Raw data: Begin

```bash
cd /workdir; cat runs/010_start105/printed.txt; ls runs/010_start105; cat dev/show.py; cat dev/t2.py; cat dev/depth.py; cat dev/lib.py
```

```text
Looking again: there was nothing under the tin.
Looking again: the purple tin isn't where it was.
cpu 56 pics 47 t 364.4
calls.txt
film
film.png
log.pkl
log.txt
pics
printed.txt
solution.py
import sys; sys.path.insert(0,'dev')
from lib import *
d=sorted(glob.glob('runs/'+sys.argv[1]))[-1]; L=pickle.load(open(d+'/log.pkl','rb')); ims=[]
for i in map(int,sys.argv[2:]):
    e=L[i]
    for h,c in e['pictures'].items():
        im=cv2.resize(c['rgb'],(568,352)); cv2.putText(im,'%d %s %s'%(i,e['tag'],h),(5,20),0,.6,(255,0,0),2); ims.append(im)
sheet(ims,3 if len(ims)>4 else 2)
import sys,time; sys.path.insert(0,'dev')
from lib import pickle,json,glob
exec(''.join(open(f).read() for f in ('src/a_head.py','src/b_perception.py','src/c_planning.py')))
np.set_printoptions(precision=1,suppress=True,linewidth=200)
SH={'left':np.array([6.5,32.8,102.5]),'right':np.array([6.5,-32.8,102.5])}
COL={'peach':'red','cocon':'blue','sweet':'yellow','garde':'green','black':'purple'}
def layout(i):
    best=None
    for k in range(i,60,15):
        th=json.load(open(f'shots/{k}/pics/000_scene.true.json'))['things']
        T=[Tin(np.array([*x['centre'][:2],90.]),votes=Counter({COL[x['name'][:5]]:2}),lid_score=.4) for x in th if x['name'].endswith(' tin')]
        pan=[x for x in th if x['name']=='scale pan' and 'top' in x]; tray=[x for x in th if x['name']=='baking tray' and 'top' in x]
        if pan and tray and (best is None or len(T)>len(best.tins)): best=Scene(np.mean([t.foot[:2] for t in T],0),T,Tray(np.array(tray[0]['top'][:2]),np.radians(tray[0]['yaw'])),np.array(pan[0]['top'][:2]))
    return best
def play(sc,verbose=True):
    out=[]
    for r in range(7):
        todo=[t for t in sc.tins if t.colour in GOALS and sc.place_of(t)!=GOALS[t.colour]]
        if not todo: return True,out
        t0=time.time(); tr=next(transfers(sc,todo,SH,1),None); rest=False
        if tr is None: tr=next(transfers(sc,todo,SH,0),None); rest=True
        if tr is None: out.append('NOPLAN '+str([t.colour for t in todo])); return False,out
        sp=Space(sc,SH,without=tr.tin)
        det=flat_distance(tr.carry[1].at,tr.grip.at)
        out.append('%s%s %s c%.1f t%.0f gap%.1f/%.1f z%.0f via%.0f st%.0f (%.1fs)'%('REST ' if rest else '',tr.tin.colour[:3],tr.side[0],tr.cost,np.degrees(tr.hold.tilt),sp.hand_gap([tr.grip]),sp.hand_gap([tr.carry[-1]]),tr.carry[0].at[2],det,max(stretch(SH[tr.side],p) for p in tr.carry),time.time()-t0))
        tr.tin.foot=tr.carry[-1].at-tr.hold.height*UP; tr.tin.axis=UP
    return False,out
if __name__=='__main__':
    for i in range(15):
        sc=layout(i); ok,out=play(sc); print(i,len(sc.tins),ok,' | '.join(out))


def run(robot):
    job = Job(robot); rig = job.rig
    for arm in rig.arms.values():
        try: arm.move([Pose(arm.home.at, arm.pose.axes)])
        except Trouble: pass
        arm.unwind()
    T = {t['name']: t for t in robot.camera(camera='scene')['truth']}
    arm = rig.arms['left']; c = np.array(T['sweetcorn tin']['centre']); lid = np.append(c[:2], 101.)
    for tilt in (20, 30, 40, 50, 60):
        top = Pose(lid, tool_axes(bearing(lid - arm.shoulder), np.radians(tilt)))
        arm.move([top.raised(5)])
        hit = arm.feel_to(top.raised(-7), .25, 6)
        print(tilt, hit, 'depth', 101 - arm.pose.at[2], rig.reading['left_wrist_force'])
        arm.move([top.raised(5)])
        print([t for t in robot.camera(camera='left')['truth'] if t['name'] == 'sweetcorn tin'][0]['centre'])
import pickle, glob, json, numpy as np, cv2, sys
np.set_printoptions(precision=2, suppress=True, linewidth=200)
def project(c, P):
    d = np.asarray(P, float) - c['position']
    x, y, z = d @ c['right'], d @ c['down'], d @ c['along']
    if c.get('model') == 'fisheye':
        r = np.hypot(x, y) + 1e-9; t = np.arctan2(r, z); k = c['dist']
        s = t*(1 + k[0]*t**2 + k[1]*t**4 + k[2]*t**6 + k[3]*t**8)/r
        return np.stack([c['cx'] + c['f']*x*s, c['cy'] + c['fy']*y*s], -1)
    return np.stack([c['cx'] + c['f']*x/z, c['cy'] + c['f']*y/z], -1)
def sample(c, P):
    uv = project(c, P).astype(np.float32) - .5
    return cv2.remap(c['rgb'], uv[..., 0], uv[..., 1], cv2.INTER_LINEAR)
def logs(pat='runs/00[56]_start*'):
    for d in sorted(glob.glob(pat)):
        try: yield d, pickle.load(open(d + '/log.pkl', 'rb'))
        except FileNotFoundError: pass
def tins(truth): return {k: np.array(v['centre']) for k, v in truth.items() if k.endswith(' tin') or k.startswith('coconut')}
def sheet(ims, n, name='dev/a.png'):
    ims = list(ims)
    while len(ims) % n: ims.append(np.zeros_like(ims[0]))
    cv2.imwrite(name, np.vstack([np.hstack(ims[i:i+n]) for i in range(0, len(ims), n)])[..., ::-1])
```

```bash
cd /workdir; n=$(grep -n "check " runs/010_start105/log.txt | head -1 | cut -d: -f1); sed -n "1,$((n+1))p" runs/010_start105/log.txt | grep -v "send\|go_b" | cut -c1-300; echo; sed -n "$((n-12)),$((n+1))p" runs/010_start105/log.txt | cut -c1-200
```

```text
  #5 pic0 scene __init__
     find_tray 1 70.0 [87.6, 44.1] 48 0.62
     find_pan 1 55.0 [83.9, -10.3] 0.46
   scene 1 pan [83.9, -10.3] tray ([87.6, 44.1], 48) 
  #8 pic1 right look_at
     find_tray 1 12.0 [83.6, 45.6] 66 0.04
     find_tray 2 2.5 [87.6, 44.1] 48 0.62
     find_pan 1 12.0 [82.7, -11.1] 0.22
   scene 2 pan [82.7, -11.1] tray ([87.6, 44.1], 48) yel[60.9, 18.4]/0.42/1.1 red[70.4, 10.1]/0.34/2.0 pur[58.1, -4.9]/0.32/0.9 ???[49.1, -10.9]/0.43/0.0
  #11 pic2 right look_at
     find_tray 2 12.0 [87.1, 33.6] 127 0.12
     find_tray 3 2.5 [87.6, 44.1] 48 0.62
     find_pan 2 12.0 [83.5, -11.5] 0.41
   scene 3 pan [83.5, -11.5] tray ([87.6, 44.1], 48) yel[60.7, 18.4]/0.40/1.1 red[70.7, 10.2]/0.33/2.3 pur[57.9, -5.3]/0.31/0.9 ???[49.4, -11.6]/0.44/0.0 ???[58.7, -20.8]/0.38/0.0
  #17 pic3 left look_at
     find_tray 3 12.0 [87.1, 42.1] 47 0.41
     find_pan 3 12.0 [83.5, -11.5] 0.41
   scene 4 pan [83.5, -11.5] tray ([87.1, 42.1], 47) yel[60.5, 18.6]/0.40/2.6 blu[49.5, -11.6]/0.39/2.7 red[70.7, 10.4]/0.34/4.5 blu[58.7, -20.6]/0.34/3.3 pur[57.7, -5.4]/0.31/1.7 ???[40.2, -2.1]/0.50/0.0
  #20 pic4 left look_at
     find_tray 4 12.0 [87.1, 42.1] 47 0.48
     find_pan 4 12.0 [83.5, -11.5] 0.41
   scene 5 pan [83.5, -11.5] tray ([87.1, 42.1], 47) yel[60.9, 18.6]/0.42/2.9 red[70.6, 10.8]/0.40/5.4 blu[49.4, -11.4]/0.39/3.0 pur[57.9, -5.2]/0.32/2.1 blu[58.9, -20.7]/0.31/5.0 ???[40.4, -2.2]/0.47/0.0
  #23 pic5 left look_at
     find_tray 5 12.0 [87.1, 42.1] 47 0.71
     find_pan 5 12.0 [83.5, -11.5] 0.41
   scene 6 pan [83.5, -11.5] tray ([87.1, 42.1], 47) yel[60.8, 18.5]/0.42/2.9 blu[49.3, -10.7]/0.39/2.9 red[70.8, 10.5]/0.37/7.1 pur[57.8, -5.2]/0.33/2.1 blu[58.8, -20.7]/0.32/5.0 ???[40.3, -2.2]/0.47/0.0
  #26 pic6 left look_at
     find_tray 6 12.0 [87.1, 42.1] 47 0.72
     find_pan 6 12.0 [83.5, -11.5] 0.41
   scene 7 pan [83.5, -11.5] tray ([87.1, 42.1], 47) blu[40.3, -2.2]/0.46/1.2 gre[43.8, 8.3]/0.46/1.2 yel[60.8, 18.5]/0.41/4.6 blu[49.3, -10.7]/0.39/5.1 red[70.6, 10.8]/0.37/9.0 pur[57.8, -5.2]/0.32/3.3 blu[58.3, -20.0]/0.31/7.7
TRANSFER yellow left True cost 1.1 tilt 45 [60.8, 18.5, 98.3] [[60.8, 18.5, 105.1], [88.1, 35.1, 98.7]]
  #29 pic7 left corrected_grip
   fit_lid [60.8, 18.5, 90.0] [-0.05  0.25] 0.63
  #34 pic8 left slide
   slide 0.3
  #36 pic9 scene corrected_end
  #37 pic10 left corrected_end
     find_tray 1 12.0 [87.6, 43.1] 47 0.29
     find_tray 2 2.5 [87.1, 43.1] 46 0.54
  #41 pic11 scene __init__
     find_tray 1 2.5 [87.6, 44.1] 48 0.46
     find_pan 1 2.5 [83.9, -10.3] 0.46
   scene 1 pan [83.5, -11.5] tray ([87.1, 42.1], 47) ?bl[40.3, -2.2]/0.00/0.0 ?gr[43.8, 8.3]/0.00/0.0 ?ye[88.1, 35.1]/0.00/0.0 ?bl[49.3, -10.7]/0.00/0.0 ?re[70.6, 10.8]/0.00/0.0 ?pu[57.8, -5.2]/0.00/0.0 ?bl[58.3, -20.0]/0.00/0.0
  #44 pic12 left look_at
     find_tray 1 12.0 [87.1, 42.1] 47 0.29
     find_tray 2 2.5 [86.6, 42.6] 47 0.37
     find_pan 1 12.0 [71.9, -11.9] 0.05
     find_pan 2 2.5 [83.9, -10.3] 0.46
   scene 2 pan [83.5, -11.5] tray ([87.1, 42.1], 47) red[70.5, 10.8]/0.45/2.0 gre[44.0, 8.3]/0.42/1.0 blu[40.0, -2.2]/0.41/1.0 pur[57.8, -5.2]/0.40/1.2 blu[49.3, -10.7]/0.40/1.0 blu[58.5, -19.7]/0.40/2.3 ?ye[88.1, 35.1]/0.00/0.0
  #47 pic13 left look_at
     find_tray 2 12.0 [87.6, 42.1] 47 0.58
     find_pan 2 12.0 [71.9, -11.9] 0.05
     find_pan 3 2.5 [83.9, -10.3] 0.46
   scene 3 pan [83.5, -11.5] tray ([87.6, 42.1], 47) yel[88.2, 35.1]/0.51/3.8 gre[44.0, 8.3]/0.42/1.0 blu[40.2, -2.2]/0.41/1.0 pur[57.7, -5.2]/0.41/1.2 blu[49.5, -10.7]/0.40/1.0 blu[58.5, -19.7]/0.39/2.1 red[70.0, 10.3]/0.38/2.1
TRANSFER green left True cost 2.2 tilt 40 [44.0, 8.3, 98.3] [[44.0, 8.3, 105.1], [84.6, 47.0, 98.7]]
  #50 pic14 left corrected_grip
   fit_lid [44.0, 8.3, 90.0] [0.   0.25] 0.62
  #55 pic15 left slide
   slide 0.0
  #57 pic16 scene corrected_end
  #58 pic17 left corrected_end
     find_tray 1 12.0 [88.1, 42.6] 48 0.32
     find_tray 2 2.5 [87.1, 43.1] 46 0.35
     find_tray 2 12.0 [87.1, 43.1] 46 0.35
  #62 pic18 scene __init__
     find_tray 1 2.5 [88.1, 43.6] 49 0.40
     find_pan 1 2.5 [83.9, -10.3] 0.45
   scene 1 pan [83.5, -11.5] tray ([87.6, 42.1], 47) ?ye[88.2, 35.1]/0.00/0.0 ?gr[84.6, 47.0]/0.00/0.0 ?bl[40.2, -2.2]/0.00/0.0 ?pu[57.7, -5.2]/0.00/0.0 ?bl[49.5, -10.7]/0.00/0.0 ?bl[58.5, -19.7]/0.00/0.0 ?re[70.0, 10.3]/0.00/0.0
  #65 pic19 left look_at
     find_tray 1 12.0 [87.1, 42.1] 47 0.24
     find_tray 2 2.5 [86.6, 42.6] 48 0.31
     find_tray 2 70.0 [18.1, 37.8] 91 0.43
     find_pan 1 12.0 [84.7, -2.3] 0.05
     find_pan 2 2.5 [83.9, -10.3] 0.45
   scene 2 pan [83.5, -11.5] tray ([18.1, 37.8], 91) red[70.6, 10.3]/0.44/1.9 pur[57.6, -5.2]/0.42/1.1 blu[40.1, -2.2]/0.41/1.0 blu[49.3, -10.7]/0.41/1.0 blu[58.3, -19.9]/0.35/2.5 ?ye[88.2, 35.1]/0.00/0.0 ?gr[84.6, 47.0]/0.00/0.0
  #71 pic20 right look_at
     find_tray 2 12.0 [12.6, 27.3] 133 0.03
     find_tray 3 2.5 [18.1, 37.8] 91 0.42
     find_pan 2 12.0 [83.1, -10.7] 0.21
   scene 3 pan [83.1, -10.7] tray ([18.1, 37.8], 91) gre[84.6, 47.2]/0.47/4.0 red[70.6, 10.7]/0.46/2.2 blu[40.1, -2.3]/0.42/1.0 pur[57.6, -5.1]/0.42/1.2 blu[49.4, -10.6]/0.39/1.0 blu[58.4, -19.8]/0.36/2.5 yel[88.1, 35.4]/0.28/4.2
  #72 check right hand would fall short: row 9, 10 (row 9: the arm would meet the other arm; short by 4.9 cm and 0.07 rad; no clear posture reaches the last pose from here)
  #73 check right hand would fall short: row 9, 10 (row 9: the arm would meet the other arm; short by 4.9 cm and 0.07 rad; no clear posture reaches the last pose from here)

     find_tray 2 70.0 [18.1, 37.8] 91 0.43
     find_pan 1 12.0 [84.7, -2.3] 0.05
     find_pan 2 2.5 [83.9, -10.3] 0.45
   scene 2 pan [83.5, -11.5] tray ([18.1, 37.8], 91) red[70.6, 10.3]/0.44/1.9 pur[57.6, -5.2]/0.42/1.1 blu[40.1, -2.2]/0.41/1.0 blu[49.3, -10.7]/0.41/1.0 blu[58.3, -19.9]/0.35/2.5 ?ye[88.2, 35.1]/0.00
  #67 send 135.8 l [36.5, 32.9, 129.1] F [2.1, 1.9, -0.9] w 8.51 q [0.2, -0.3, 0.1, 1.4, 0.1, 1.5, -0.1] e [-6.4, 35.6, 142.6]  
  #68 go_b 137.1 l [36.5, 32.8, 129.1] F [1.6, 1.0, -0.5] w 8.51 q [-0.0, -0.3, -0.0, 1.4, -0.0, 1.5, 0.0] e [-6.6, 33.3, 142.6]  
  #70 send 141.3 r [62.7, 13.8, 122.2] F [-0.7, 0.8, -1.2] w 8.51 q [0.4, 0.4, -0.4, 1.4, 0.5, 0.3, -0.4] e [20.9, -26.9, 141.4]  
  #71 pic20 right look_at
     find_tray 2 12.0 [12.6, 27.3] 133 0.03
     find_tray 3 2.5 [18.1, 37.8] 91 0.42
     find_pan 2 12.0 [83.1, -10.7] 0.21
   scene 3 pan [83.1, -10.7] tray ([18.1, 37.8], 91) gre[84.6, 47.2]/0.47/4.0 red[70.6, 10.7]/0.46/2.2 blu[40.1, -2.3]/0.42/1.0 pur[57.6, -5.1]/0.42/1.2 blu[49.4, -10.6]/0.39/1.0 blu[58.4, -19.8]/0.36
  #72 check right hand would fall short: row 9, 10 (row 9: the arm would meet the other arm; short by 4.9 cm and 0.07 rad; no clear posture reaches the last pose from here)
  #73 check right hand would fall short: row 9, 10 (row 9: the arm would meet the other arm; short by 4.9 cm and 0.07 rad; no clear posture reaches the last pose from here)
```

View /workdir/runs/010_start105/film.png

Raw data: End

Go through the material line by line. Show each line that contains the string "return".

    return best
        if not todo: return True,out
        if tr is None: out.append('NOPLAN '+str([t.colour for t in todo])); return False,out
    return False,out
        return np.stack([c['cx'] + c['f']*x*s, c['cy'] + c['fy']*y*s], -1)
    return np.stack([c['cx'] + c['f']*x/z, c['cy'] + c['f']*y/z], -1)
    return cv2.remap(c['rgb'], uv[..., 0], uv[..., 1], cv2.INTER_LINEAR)
def tins(truth): return {k: np.array(v['centre']) for k, v in truth.items() if k.endswith(' tin') or k.startswith('coconut')}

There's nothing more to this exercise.